At the end of 2021, I deleted all of my social media. Not just deactivated but full on nuked it as I described to a friend. I felt like Joseph running from Potiphar’s wife, so desperate to remove myself from the situation that I figuratively dropped my cloak and ran.
My problem wasn’t the anti-biblical content, although there are unsearchable depths of that. It was actually Christian accounts that were causing me the most grief. Accounts that most closely aligned with my professed doctrine, theology and convictions were provoking and exposing heinous sin within my heart. They didn’t stir me to up to love and good works (Heb 10:24) but rather stirred me to split hairs, fight over nuance, and condemn anyone who disagreed.
I read an article recently about Martin Lloyd-Jones confronting a fellow minister of the faith, T. T. Shields, over his apparent love of controversy. Shields asked Lloyd-Jones if he read much of a particular author and Lloyd-Jones said he did not, citing that he didn’t find his works helpful. Shields was shocked by his answer and Lloyd-Jones continued “It’s all very well to make these criticisms of the liberals, but he doesn’t help me spiritually.”
Shields responded, “Surely you are helped by the way he makes mincemeat of the liberals?”
“No, I am not,” Lloyd-Jones responded. “You can make mincemeat of the liberals and still be in trouble in your own soul.”
Shields defended his attitude saying, “Do you know, every time I indulge in what you call one of these ‘dog-fights’ the sales of [his newspaper] go right up.”
“Well,” Lloyd-Jones followed, “I have always observed that if there is a dog-fight a crowd gathers; I’m not at all surprised. People like that sort of thing.”
I was so busy cheering for the destruction of someone else that I didn’t realize I was being torn down at the same time.
I did like that sort of thing. I loved it. What many of the accounts I followed had in common with Shields was that they regarded their rapid growth as a sign of doing something right. All the while my own heart sank deeper into sin of pride, arrogance, combativeness, separatism, and us-vs-them mentality.
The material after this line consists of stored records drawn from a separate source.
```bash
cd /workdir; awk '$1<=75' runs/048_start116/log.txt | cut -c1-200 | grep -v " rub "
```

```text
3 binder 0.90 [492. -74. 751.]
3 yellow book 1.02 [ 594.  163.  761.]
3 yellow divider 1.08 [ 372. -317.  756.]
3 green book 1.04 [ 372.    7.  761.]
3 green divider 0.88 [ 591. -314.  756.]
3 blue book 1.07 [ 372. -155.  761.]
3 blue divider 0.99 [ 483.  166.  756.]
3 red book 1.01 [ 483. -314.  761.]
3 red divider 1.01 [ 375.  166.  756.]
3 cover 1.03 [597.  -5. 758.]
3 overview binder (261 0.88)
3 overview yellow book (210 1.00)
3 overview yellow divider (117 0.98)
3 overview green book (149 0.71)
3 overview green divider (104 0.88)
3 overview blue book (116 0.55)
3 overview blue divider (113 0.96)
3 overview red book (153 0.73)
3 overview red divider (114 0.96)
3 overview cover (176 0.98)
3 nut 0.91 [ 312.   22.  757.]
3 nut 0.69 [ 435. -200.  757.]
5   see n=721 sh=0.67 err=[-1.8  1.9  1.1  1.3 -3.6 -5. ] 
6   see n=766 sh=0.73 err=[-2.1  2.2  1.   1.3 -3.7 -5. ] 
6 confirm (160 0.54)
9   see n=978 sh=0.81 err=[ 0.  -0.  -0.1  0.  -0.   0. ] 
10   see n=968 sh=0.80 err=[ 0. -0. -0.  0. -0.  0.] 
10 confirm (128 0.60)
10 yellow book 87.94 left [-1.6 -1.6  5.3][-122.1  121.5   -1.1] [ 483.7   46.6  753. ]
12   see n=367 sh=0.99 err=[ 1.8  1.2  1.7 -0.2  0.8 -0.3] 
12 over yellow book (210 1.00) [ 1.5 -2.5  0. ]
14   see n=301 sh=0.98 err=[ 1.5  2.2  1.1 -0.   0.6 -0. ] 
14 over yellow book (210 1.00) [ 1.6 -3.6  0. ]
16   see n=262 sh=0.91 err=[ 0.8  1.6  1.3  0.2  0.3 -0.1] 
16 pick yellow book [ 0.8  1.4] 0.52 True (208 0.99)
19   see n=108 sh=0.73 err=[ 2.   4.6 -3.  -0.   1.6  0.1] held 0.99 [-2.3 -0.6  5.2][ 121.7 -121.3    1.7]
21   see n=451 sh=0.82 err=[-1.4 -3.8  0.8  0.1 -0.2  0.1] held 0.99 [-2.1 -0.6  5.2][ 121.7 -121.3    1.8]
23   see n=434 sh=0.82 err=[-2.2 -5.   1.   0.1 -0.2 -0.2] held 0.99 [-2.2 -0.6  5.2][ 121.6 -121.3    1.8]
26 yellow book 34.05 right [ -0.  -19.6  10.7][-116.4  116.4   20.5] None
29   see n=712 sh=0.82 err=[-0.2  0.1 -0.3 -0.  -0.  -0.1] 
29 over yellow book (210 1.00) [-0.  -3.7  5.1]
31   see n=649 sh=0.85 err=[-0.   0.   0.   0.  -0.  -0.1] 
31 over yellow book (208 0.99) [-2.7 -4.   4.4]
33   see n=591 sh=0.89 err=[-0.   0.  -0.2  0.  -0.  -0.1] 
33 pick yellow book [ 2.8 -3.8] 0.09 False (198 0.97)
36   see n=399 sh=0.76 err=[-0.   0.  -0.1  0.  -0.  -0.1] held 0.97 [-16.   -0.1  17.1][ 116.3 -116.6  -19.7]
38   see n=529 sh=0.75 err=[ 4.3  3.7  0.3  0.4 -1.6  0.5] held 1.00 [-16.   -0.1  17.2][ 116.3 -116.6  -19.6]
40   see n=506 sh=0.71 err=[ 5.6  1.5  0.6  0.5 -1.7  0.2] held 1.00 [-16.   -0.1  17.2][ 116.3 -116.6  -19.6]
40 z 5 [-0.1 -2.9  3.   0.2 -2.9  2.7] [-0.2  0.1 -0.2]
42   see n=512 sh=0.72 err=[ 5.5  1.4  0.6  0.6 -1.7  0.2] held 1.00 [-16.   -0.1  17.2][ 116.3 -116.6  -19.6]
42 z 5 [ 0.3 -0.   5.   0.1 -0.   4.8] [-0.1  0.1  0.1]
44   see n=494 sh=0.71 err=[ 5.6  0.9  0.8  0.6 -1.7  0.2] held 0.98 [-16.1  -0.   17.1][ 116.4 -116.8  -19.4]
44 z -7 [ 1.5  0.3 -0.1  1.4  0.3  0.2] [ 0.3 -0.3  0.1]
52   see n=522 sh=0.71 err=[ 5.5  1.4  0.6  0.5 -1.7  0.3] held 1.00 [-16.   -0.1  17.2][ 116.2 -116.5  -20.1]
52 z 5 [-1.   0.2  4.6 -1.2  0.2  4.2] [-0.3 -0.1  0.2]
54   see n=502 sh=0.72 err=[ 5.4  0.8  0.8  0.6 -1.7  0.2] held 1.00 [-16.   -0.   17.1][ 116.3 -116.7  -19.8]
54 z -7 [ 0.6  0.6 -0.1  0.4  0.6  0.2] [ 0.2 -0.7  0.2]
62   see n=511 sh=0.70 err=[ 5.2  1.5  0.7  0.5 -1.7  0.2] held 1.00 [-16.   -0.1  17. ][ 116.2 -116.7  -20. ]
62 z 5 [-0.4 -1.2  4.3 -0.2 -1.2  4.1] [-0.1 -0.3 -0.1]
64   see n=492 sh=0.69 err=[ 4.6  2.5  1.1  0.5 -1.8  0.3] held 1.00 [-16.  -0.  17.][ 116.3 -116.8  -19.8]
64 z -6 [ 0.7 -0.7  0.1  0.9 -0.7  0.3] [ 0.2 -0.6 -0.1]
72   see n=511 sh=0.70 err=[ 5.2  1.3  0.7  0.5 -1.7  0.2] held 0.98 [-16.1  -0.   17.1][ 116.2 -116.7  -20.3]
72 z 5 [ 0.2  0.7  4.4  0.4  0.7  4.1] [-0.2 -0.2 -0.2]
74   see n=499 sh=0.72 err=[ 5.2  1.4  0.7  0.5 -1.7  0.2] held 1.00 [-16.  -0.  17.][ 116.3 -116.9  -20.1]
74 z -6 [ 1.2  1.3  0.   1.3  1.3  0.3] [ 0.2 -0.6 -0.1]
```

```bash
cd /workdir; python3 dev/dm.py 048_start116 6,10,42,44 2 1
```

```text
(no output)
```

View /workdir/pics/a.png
I fell stagnant in my faith and I look back on those recent years as a black hole of unproductiveness. I was so busy cheering for the destruction of someone else that I didn’t realize I was being torn down at the same time.
The root issue for me was that these accounts fed my sinful desires of the flesh. I call them my “anti-1-Corinthians-13 attributes”: I am impatient, I am unkind, I am envious and boastful; often arrogant and rude. I insist on my own way. I am irritable and resentful. I revel in destruction and crown myself the authority of truth.
While I can’t say that their means and methods were objectively wrong, they weren’t helpful and they didn’t build me up (1 Cor 10:23). Discernment, which is wisdom, is cultivated by the Holy Spirit through faithful study of God’s word. James 3:17–18 says “But the wisdom from above is first pure, then peaceable, gentle, open to reason, full of mercy and good fruits, impartial and sincere. And a harvest of righteousness is sown in peace by those who make peace.”
Since taking a break from social media, I’ve felt the Lord grow me in compassion, tenderness, and empathy. And as I’m saying all of this, I don’t want to be the pendulum that swings the opposite direction and passively accept and affirm everything that I cross paths with – doctrine matters. But I feel I would much rather focus on pointing myself and others to the truth of the gospel, rather than the destruction of others.
Does the content you take in from social media sow righteousness? Is so-and-so on Instagram telling you what discernment looks like, or are you being transformed by the word of Christ which dwells in you richly, leading you to teach and admonish in all wisdom (Col 3:16)?
I echo Paul’s heart in Philippians 1:9–10, “It is my prayer that your love may abound more and more, with knowledge and all discernment, so that you may approve what is excellent, and so be pure and blameless for the day of Christ.”